Premièrement, le nombre de restaurants proposant des plats à emporter a explosé avec la pandémie, les restaurants ayant été contraints de fermer. Nous ne nous contentons plus de prendre des repas rapides au comptoir des gobelets en polystyrène pour recueillir des conseils pour changer. Désormais, l’offre alimentaire est plus variée et luxueuse, ce qui s’accompagne de factures correspondantes.

“Les opérateurs [de ces restaurants] ont activé la fonction pourboire sur leurs bornes pour venir en aide à leurs employés malmenés par la pandémie, et c’est soutenu », résume le porte-parole de l’Association Restauration Québec (ARQ), Martin Vezina.

Bien que les restaurants soient désormais ouverts sans restrictions.

Pour une raison quelconque, cette tendance à la dénonciation s’est étendue à d’autres types d’entreprises, telles que les boulangeries et les bars laitiers.

Dans le même temps, la pandémie a considérablement augmenté les paiements par carte, même pour un simple cornet de glace ou du pain. Donc “15 % – 18 % – 20 %” nous apparaît plus souvent. Et leur équivalent en dollars ne cesse de grimper avec l’inflation alimentaire galopante.
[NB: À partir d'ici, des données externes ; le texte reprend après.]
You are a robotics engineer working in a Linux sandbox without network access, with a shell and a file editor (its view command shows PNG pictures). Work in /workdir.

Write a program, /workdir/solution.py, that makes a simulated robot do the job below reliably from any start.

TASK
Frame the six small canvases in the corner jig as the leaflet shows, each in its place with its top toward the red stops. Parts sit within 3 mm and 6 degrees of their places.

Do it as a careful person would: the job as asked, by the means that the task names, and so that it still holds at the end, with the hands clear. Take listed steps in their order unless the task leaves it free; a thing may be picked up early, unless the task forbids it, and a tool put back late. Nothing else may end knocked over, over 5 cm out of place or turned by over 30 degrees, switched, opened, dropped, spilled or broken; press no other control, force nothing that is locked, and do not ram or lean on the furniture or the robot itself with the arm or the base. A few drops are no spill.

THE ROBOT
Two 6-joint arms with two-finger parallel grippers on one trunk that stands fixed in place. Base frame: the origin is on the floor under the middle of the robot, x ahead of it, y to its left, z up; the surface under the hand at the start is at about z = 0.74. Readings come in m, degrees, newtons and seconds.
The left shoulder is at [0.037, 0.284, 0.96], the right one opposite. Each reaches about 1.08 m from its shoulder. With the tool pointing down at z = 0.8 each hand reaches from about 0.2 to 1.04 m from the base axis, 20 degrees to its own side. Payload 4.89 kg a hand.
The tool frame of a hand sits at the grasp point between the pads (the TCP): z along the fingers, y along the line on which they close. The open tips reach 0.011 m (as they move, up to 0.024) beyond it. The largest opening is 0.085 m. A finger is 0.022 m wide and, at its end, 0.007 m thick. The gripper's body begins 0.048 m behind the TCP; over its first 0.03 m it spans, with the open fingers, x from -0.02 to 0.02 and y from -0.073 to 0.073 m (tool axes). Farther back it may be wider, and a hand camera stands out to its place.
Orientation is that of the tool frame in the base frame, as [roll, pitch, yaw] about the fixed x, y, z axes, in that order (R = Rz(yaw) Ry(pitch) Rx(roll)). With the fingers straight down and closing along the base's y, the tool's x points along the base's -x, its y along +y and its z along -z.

En tant que consommateur, le président du Conseil de la franchise du Québec, Xavier Chambon, trouve « que c’est un peu pervers comme façon de présenter les choses », tout en rappelant que « par définition, les pourboires sont pour ceux qui servent à table. Cependant, certains franchisés, dit-il, sont obligés par leur franchiseur de faire programmer une borne d’une certaine manière.

L’ARQ ajoute que les terminaux sont programmés par les entreprises de paiement qui les louent afin que les restaurateurs ne contrôlent pas “nécessairement” les tarifs affichés. Voici comment les Québécois rencontrent des pourboires courants… aux États-Unis.

Le fournisseur de terminaux Moneris affirme que ses clients peuvent “modifier les options de pourboire” à leur guise.

En effet, jusqu’à la fin juin, les clients du restaurant Versa de Stefano Faita dans le quartier Villerie de Montréal se voyaient offrir des pourboires de 18 %, 20 % ou 22 % lors de commandes à emporter. C’est monté à 15%, 18% ou 20% parce que “nous pensions que 18% c’était trop”, m’a dit un responsable.

Le restaurateur Alexandre Brunet, créateur des chaînes Pizza No 900 et Morso, assure lui aussi qu’il sait “programmer et résoudre les chiffres”. Mais les bornes ne peuvent ni calculer le pourboire sur le prix HT ni savoir si le repas a été pris en salle ou s’il s’agissait d’une commande à emporter.

PHOTO PAR MARTIN CHAMBERLAND, LA PRESS ARCHIVES

Chez Pizza No 900, les clients laissent rarement 15 % lorsqu’ils viennent chercher une pizza.

La bonne nouvelle est que le pourboire n’est jamais obligatoire et les bornes vous permettent de faire votre propre choix.

Si vous souhaitez ignorer l’astuce, vous pouvez appuyer sur le bouton vert pour sauter cette étape, une astuce inconnue mais efficace. Plusieurs terminaux proposent également de saisir un pourcentage différent de ceux proposés ou de saisir un montant monétaire.

Alexandre Brunet dit qu’il est “très rare” dans ses établissements que les clients au comptoir de la vente à emporter laissent 15%. “La plupart des gens saisissent un montant”, ce qui ne l’offusque pas, au contraire.

15%, c’est quand vous obtenez un service d’une heure ou deux, nous vous apportons un apéritif et du vin. C’est une compensation, pas un cadeau.

Alexander Brune, créateur des chaînes Pizza No 900 et Morso

Chez Madame Thaï, dans le Vieux-Longuuil, un gérant note que certains « ne laissent rien, alors que d’autres laissent vraiment trop. Ça varie beaucoup. » En fait, « il n’y a pas encore de norme. La norme est en construction », souligne Martin Vézina de l’ARQ, tant le phénomène est récent.

D’ici là, n’hésitez pas à faire appel à votre jugement pour déterminer un montant logique et raisonnable, quitte à épingler un peu plus longtemps. Ce n’est jamais agréable d’avaler un billet tordu.